The Iranian leader's appearance at an interfaith meal, expected Thursday, divides the faith community.
We object: Activists rallied across the street from the United Nations in New York Monday, denouncing Iran's government the day before President Mahmoud Ahmadinejad arrived.
Louis Lanzano/AP
To talk or not to talk. That's the debate roiling diplomats regarding US relations with Iran. Now that debate has spilled, with all its fervor, into the arena of interfaith dialogue.

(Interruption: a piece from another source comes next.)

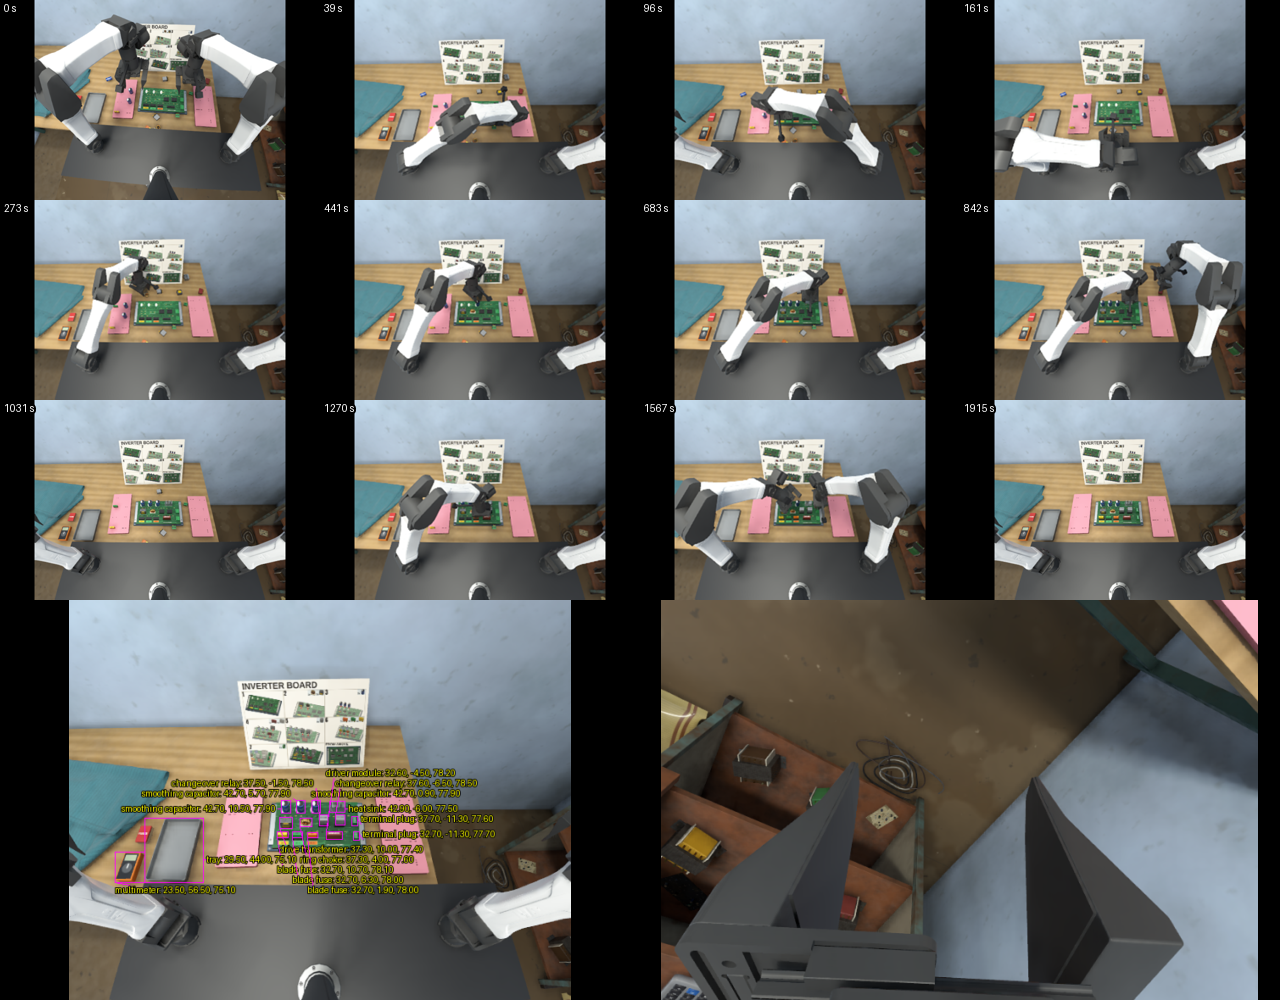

Religious organizations dedicated to global bridge-building and peacemaking are under fire for cosponsoring an interfaith dinner Thursday evening that includes President Mahmoud Ahmadinejad of Iran. The Iranian leader is in New York to speak at the United Nations.
The religious groups see the event as part of a multifaith collaboration on issues of shared concern.
"There's been background work spanning years with the previous reformist president, Mohammad Khatami, which goes on regardless of the vicissitudes of political leadership," says William Vendley, secretary-general of Religions for Peace USA, part of a 30-year-old global body.
Other organizations see the dinner, coming as Iran seems to be thumbing its nose at faiths other than Islam, as giving legitimacy and stature to someone who should be viewed as an international pariah.
Conservative and Jewish groups outraged about the point to Mr. Ahmadinejad's nuclear stonewalling, threats against Israel, and questioning of the Holocaust. Last week, the US Commission on International Religious Freedom (USCIRF), an independent body advising the president and Congress, raised a religious freedom issue.